Потом наступило на южном береге Крыма, под Алупкой, там, где море и сосны замешивают настолько сочный воздух, что кажется можно питаться только им и больше ничем. Ну, в крайнем случае, на хлеб мазать, но ни в коем разе не приправлять. И посреди всего этого пиршества красок им удалось подняться едва ли на сотню метров. Дальше никак. Барьер. Шлагбаум. Финиш.
Нет, они пытались вернуть эту способность к левитации, для чего меняли города, времена и способы, но это помогло лишь детализировать диагноз. Оказалось, что они больше не могли подняться в воздух вместе, несмотря на то, что взаимообожание, забота и притяжение друг к друг были еще очень и очень сильным. По одиночке - пожалуйста, а вот вместе - ни-ни, никак невозможно. Вот только он так и не успел ее научить падать. Дорога в небо закрылась.

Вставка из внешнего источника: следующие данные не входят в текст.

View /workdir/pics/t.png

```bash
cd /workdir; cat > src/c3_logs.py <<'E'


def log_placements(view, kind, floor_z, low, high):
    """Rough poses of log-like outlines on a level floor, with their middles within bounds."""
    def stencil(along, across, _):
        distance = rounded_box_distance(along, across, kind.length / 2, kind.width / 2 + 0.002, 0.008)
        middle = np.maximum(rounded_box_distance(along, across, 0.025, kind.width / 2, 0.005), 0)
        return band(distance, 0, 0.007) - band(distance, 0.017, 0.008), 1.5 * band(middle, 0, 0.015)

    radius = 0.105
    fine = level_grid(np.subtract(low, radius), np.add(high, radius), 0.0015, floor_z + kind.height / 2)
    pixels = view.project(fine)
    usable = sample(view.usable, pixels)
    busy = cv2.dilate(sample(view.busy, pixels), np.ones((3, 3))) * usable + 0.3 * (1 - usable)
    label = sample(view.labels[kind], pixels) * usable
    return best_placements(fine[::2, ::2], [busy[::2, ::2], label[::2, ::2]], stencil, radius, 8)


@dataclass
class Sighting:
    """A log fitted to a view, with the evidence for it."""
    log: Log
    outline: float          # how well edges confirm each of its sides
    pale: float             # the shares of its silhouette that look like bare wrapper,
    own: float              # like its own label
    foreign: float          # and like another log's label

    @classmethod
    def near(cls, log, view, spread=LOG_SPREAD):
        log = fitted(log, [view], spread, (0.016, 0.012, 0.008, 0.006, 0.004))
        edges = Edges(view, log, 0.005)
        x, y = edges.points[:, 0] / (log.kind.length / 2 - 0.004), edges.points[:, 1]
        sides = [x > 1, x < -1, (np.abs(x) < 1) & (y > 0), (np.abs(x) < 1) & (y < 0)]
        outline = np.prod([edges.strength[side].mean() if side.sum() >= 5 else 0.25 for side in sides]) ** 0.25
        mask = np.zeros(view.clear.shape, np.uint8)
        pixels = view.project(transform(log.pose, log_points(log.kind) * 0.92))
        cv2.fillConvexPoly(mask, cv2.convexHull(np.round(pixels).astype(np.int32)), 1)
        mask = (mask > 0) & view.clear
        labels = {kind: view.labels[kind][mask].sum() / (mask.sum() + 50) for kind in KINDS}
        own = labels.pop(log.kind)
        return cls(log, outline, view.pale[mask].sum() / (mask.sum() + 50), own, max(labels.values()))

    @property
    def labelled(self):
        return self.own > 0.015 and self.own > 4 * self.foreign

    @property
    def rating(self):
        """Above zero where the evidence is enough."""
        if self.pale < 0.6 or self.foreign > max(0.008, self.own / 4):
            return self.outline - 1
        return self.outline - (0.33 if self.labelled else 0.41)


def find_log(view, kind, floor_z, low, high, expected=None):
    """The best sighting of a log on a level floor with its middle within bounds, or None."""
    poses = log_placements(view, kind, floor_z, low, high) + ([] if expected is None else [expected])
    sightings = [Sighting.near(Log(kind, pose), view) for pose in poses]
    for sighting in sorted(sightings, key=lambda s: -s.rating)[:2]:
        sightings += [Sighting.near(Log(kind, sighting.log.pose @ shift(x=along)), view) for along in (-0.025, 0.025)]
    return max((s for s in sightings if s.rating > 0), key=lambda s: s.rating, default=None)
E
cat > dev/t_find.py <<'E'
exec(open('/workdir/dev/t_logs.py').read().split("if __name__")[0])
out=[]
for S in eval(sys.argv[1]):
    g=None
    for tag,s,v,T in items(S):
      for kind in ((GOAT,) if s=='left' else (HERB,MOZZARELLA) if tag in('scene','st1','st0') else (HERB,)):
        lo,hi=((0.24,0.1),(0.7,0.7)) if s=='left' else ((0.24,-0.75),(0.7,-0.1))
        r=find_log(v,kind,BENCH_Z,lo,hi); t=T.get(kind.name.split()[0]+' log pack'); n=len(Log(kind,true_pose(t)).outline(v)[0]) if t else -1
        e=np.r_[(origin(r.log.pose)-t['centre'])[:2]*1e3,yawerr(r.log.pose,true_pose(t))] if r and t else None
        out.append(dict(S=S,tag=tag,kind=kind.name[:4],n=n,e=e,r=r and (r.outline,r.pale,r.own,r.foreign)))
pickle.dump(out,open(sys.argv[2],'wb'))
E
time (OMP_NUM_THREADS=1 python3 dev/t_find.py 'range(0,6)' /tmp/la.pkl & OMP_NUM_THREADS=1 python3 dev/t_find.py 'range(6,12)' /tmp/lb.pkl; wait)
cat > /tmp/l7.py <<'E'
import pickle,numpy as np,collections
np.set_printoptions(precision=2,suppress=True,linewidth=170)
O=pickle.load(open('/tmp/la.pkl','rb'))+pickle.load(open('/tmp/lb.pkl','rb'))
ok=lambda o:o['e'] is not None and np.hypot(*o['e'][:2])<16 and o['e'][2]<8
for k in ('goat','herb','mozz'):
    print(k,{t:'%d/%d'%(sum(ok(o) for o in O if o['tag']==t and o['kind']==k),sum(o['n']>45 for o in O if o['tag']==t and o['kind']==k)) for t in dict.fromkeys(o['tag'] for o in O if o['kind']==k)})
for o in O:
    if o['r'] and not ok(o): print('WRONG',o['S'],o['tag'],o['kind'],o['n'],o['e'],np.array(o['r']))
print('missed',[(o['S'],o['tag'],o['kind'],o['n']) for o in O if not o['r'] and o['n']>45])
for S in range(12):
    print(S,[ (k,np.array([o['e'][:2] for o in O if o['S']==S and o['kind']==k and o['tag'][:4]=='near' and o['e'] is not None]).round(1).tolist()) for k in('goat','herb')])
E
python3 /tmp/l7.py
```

Тогда, в порыве отчаяния ли или в приступе нежности, он торжественно поклялся в том, что раз это чудо было подвластно двоим, то и пожинать плоды его потери они тоже должны вместе. Это была практически невыполнимая клятва, и они знали об этом, но клятвы обычно и даются для того, чтобы их однажды нарушить. Они довольно быстро обросли общим жильем, имуществом и знакомыми, причем он усердствовал с удвоенной энергией, словно стараясь привязать себя покрепче к земле подобными путами. Но с каждым днем она все чаще и чаще замечала, с какой тоской с наступлением сумерек он поднимает глаза вверх. К звездам.
В такие минуты она чувствовала себя балластом.
Для того, кто хоть раз вкусил чудес, ноздрями втянул их аромат, все остальное переходит в категорию "постольку поскольку". Это словно наркотик. Даже хуже. Неизбывное желание прикоснуться к подобному таинству хоть еще разочек - это страшной разрушительной силы влечение. Оно пробьет любую плотину, сотрет в порошок самую надежную крепость, снимет скальп с сотни сторожей. И разомкнет любые объятия.
Она знала об этом. И, поэтому, вернувшись однажды домой за полночь и, обнаружив в его стенах лишь темноту и тишину, поняла, что балласт сброшен. Все. Кон-че-но. Без слез, объяснений, уговоров, сообщений на автоответчике и прощальных записок. А когда, вместе со светлеющим востоком в ней почему-то зарделся едва различимый огонек, подогревавший веру в то, что все может измениться, она увидела падающую звезду, которая с безумной скоростью по бездонному небу прочертила безупречно ровную траекторию. Безнадежности.
Словно прощальный росчерк.
Они больше не виделись.
Белесая полоса уже переместилась на восток, подкрасилась, припудрилась, принарядилась прозрачным газом кучевых облаков и при полной боевой раскраске приготовилась к торжественной встрече солнца. Настало время покидать наблюдательную площадку, спускаться вниз, в будни, в еще один день жизни. И искать в его глубине ту потаенную тропинку, которая сможет вывести еще к одному чуду, пусть даже и не к такому головокружительному, как то, что выпало ей однажды. И она была благодарна. Судьбе, жизни, ему. За то, что ей довелось испытать
Вдруг она заметила, что одна из звезд отцепилась от небесного свода и стремительно понеслась вниз, оставляя за собой сверкающий след. Провожая ее полет глазами, ей удалось на несколько мгновений ощутить рев ветра в ушах, густоту разрезаемого телом воздуха... Вспомнить, как это бывает. Падать.
И когда мелькнувший на небе след метеора исчез где-то за укрытым домами горизонтом, она медленно поднялась и пошла к выходу на чердак. К воротам в реальность. Не замечая того, что между ее ступнями и битумом крыши есть небольшой просвет. Сантиметров пять. Чистого утреннего воздуха.